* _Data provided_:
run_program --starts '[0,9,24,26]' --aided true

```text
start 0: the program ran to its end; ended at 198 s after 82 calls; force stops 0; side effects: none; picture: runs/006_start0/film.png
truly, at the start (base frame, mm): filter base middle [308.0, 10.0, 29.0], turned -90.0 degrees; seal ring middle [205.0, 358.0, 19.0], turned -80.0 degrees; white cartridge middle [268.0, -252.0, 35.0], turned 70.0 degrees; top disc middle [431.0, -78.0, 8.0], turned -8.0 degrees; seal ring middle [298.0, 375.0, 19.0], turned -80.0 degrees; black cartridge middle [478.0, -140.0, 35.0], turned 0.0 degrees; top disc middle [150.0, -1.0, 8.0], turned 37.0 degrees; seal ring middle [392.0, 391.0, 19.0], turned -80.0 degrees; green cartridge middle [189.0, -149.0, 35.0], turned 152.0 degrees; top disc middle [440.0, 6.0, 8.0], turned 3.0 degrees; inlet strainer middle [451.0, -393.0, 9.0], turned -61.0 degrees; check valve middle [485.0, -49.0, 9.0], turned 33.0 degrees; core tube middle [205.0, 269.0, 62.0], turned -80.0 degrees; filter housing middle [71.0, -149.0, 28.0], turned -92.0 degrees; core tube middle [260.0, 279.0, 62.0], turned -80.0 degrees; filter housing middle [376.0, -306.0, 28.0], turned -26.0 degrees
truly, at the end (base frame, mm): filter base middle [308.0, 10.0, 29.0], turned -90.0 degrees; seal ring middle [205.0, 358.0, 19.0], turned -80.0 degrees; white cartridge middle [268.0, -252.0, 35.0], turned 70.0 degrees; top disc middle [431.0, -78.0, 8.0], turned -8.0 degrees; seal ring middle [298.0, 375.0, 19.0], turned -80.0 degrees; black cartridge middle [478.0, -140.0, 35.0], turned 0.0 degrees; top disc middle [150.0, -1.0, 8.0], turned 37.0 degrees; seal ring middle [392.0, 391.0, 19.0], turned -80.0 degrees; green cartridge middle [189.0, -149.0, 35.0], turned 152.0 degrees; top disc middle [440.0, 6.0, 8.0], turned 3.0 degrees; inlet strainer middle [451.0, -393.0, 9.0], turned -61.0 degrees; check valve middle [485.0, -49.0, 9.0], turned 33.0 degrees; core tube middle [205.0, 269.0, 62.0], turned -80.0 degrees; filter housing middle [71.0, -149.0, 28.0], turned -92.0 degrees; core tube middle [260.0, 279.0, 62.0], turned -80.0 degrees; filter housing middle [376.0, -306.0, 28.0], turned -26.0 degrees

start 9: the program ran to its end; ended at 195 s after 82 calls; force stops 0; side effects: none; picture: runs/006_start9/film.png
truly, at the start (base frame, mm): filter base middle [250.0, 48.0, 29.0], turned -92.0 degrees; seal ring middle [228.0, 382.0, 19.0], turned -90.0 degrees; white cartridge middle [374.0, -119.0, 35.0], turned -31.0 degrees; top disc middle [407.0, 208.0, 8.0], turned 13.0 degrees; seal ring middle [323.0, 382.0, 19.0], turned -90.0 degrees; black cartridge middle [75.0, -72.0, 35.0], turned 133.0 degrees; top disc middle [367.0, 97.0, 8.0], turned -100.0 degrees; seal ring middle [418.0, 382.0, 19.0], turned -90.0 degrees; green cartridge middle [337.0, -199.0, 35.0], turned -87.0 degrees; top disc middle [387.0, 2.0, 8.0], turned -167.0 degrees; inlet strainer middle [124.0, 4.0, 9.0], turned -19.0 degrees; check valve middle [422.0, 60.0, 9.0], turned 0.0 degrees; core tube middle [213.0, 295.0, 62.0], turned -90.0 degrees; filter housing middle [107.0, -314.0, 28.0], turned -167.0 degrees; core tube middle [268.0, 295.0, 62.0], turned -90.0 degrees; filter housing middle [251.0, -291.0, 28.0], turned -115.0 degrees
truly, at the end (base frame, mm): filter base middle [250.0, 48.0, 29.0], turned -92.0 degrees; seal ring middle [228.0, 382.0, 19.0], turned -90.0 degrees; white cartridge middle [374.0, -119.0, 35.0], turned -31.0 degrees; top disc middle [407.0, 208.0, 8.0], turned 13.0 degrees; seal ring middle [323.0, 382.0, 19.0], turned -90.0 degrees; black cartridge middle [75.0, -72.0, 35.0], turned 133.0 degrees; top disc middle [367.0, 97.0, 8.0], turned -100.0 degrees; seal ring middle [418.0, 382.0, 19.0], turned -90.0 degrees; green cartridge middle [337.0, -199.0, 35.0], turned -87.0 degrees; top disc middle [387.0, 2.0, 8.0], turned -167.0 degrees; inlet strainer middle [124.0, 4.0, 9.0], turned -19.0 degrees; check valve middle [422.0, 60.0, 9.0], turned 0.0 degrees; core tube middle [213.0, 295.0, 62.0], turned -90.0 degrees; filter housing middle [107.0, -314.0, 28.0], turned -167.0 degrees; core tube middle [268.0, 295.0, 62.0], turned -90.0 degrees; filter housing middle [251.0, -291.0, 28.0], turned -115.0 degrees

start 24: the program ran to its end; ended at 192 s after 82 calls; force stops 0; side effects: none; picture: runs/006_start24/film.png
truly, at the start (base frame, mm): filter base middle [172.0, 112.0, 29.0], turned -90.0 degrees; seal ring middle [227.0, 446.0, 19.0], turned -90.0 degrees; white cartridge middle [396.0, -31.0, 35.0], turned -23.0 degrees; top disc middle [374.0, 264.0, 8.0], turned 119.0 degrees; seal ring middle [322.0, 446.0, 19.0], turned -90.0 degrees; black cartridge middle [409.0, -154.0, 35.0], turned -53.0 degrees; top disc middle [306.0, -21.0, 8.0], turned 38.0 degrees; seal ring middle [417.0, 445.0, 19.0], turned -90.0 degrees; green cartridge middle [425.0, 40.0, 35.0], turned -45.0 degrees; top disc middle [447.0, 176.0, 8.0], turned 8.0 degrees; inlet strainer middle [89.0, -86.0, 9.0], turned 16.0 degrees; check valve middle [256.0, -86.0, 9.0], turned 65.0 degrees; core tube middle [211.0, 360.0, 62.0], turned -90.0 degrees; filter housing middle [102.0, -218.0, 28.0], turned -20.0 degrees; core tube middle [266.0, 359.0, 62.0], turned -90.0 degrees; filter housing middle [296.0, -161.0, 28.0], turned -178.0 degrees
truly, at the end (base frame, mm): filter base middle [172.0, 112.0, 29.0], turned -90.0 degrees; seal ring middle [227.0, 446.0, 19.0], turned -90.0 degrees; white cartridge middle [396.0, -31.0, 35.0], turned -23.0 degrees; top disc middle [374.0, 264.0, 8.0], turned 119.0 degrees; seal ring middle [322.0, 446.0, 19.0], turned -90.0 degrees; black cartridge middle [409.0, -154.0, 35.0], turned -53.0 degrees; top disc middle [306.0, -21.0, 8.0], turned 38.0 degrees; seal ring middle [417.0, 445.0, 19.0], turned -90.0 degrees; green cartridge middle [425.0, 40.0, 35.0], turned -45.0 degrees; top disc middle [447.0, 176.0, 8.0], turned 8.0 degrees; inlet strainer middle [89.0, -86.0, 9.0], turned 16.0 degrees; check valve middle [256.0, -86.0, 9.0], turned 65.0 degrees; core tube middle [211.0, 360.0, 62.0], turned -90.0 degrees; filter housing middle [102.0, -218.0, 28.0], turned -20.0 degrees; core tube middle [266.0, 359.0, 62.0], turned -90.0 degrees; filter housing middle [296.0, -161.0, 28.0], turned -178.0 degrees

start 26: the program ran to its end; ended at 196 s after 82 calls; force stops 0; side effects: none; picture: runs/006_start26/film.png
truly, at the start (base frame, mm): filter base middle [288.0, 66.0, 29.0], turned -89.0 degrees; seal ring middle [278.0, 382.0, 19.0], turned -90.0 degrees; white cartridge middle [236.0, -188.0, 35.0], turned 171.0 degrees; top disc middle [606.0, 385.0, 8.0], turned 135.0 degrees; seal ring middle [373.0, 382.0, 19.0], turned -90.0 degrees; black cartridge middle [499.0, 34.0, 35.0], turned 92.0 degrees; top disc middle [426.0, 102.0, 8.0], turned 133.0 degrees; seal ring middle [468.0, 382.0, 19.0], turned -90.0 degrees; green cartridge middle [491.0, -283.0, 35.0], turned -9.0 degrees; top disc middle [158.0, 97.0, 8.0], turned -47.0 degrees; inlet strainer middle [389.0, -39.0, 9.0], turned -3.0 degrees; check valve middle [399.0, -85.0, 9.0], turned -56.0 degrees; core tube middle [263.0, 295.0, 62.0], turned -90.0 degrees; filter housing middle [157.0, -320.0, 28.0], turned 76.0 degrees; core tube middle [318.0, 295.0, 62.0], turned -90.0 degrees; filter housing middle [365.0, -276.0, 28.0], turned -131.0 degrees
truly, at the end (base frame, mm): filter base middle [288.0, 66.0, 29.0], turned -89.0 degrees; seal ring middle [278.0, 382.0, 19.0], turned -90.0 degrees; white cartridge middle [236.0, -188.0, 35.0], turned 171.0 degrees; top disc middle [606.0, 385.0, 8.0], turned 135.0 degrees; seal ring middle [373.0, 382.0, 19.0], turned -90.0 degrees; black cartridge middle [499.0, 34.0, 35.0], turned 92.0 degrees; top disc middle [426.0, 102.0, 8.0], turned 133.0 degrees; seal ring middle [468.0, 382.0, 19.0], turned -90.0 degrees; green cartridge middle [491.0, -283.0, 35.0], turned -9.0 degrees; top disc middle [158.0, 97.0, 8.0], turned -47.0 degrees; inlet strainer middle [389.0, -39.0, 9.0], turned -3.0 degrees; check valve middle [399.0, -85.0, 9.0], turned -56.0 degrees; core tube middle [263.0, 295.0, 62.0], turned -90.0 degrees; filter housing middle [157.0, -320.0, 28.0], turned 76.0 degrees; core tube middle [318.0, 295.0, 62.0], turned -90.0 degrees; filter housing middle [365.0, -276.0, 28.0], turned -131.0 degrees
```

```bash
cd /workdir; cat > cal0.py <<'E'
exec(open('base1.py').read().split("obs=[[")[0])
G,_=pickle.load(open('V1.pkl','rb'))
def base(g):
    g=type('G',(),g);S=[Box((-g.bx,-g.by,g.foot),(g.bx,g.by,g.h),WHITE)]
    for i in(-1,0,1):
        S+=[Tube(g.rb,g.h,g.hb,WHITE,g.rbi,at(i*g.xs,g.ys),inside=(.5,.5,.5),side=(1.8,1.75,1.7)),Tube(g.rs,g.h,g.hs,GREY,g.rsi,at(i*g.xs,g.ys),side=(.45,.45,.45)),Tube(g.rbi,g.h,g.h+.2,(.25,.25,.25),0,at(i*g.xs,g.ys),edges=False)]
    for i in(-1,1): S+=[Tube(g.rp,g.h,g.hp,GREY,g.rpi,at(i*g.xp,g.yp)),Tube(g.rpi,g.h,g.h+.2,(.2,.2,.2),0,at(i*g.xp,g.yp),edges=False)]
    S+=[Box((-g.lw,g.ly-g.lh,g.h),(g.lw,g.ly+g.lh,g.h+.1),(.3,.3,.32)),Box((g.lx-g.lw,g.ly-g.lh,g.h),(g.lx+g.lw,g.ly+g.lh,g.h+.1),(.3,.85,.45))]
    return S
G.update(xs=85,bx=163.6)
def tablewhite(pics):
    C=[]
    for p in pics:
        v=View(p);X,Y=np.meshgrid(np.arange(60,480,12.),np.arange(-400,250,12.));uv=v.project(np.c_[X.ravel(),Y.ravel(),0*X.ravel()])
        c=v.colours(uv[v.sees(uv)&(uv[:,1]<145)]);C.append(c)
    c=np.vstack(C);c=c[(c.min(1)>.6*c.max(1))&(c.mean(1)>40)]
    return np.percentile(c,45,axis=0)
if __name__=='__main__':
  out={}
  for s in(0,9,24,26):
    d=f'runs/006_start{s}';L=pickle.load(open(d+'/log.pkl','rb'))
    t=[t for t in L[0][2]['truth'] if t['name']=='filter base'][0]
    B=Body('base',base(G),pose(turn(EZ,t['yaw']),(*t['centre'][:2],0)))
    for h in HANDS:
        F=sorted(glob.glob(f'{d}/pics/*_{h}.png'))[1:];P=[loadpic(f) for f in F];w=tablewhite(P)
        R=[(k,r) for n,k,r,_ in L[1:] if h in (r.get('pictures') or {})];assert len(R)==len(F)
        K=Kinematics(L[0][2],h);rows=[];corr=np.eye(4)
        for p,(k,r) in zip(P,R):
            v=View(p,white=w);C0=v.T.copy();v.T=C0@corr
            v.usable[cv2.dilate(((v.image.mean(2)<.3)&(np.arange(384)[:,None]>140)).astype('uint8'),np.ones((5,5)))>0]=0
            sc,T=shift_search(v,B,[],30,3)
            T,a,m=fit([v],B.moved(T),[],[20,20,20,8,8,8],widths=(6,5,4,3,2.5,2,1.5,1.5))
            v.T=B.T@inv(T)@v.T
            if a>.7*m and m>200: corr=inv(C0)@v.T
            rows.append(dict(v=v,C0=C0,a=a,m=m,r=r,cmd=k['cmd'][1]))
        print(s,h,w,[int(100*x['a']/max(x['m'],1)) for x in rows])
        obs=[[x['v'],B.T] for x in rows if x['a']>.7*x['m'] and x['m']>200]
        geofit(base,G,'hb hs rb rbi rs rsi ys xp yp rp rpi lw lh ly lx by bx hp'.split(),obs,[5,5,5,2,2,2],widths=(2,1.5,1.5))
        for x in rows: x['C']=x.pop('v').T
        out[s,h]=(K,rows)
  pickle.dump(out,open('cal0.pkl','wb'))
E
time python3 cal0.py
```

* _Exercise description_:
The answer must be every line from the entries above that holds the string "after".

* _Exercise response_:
start 0: the program ran to its end; ended at 198 s after 82 calls; force stops 0; side effects: none; picture: runs/006_start0/film.png
start 9: the program ran to its end; ended at 195 s after 82 calls; force stops 0; side effects: none; picture: runs/006_start9/film.png
start 24: the program ran to its end; ended at 192 s after 82 calls; force stops 0; side effects: none; picture: runs/006_start24/film.png
start 26: the program ran to its end; ended at 196 s after 82 calls; force stops 0; side effects: none; picture: runs/006_start26/film.png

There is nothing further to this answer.